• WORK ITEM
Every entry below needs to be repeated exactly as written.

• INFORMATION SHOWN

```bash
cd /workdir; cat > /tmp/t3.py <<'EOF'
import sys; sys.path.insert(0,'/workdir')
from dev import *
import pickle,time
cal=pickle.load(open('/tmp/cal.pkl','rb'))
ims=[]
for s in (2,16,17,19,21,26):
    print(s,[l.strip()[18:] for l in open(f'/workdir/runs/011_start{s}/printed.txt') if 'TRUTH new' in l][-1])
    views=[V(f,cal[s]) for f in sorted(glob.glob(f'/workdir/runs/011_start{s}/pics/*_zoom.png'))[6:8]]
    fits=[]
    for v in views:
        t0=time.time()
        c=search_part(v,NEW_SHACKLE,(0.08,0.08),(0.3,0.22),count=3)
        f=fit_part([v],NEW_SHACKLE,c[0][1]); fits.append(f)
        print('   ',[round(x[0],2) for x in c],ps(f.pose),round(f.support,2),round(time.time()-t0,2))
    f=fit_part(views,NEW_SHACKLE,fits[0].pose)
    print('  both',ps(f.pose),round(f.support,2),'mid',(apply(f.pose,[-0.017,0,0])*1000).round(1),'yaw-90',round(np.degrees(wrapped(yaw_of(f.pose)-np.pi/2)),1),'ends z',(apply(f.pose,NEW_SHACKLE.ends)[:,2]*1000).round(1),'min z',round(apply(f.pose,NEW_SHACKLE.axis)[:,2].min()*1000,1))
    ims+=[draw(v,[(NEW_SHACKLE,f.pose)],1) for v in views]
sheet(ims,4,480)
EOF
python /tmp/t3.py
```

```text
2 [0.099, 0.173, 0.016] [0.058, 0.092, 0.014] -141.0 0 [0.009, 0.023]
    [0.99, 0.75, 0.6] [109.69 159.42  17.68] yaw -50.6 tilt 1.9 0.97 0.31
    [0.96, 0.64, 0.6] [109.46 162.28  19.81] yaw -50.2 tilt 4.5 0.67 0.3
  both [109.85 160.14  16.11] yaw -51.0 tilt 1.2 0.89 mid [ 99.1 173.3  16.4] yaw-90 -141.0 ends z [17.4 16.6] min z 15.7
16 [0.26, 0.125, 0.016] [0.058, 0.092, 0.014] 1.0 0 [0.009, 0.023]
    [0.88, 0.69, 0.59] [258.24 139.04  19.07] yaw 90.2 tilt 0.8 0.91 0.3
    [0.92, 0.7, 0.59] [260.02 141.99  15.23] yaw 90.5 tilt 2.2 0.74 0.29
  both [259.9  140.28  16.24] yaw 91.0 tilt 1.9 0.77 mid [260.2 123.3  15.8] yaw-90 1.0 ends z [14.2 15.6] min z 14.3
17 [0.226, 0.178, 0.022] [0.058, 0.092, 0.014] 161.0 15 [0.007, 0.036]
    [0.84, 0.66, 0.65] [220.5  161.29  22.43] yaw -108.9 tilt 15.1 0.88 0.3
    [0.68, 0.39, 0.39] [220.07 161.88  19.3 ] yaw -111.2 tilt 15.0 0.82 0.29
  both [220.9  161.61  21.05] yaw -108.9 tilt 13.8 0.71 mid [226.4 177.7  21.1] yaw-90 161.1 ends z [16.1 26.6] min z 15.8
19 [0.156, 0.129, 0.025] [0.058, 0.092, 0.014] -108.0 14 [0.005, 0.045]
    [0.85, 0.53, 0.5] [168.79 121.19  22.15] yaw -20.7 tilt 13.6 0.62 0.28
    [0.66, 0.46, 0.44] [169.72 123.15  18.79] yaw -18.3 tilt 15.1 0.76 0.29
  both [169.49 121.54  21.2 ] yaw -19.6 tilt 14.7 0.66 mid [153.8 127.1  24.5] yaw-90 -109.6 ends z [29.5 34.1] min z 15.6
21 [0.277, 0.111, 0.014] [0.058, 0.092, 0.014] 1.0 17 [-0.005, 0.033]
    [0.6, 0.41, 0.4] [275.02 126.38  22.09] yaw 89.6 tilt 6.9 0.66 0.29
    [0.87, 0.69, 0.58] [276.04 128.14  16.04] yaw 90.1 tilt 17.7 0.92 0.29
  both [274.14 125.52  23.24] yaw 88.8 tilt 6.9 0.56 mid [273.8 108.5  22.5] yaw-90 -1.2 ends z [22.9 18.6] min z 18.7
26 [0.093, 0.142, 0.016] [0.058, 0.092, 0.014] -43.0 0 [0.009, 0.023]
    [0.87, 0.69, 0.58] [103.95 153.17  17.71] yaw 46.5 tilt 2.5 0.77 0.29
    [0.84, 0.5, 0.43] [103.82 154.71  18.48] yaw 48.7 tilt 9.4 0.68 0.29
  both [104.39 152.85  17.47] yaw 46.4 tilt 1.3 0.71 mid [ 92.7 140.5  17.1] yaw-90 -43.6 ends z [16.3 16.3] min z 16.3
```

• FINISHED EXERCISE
```bash
cd /workdir; cat > /tmp/t3.py <<'EOF'
import sys; sys.path.insert(0,'/workdir')
from dev import *
import pickle,time
cal=pickle.load(open('/tmp/cal.pkl','rb'))
ims=[]
for s in (2,16,17,19,21,26):
    print(s,[l.strip()[18:] for l in open(f'/workdir/runs/011_start{s}/printed.txt') if 'TRUTH new' in l][-1])
    views=[V(f,cal[s]) for f in sorted(glob.glob(f'/workdir/runs/011_start{s}/pics/*_zoom.png'))[6:8]]
    fits=[]
    for v in views:
        t0=time.time()
        c=search_part(v,NEW_SHACKLE,(0.08,0.08),(0.3,0.22),count=3)
        f=fit_part([v],NEW_SHACKLE,c[0][1]); fits.append(f)
        print('   ',[round(x[0],2) for x in c],ps(f.pose),round(f.support,2),round(time.time()-t0,2))
    f=fit_part(views,NEW_SHACKLE,fits[0].pose)
    print('  both',ps(f.pose),round(f.support,2),'mid',(apply(f.pose,[-0.017,0,0])*1000).round(1),'yaw-90',round(np.degrees(wrapped(yaw_of(f.pose)-np.pi/2)),1),'ends z',(apply(f.pose,NEW_SHACKLE.ends)[:,2]*1000).round(1),'min z',round(apply(f.pose,NEW_SHACKLE.axis)[:,2].min()*1000,1))
    ims+=[draw(v,[(NEW_SHACKLE,f.pose)],1) for v in views]
sheet(ims,4,480)
EOF
python /tmp/t3.py
```

```text
2 [0.099, 0.173, 0.016] [0.058, 0.092, 0.014] -141.0 0 [0.009, 0.023]
    [0.99, 0.75, 0.6] [109.69 159.42  17.68] yaw -50.6 tilt 1.9 0.97 0.31
    [0.96, 0.64, 0.6] [109.46 162.28  19.81] yaw -50.2 tilt 4.5 0.67 0.3
  both [109.85 160.14  16.11] yaw -51.0 tilt 1.2 0.89 mid [ 99.1 173.3  16.4] yaw-90 -141.0 ends z [17.4 16.6] min z 15.7
16 [0.26, 0.125, 0.016] [0.058, 0.092, 0.014] 1.0 0 [0.009, 0.023]
    [0.88, 0.69, 0.59] [258.24 139.04  19.07] yaw 90.2 tilt 0.8 0.91 0.3
    [0.92, 0.7, 0.59] [260.02 141.99  15.23] yaw 90.5 tilt 2.2 0.74 0.29
  both [259.9  140.28  16.24] yaw 91.0 tilt 1.9 0.77 mid [260.2 123.3  15.8] yaw-90 1.0 ends z [14.2 15.6] min z 14.3
17 [0.226, 0.178, 0.022] [0.058, 0.092, 0.014] 161.0 15 [0.007, 0.036]
    [0.84, 0.66, 0.65] [220.5  161.29  22.43] yaw -108.9 tilt 15.1 0.88 0.3
    [0.68, 0.39, 0.39] [220.07 161.88  19.3 ] yaw -111.2 tilt 15.0 0.82 0.29
  both [220.9  161.61  21.05] yaw -108.9 tilt 13.8 0.71 mid [226.4 177.7  21.1] yaw-90 161.1 ends z [16.1 26.6] min z 15.8
19 [0.156, 0.129, 0.025] [0.058, 0.092, 0.014] -108.0 14 [0.005, 0.045]
    [0.85, 0.53, 0.5] [168.79 121.19  22.15] yaw -20.7 tilt 13.6 0.62 0.28
    [0.66, 0.46, 0.44] [169.72 123.15  18.79] yaw -18.3 tilt 15.1 0.76 0.29
  both [169.49 121.54  21.2 ] yaw -19.6 tilt 14.7 0.66 mid [153.8 127.1  24.5] yaw-90 -109.6 ends z [29.5 34.1] min z 15.6
21 [0.277, 0.111, 0.014] [0.058, 0.092, 0.014] 1.0 17 [-0.005, 0.033]
    [0.6, 0.41, 0.4] [275.02 126.38  22.09] yaw 89.6 tilt 6.9 0.66 0.29
    [0.87, 0.69, 0.58] [276.04 128.14  16.04] yaw 90.1 tilt 17.7 0.92 0.29
  both [274.14 125.52  23.24] yaw 88.8 tilt 6.9 0.56 mid [273.8 108.5  22.5] yaw-90 -1.2 ends z [22.9 18.6] min z 18.7
26 [0.093, 0.142, 0.016] [0.058, 0.092, 0.014] -43.0 0 [0.009, 0.023]
    [0.87, 0.69, 0.58] [103.95 153.17  17.71] yaw 46.5 tilt 2.5 0.77 0.29
    [0.84, 0.5, 0.43] [103.82 154.71  18.48] yaw 48.7 tilt 9.4 0.68 0.29
  both [104.39 152.85  17.47] yaw 46.4 tilt 1.3 0.71 mid [ 92.7 140.5  17.1] yaw-90 -43.6 ends z [16.3 16.3] min z 16.3
```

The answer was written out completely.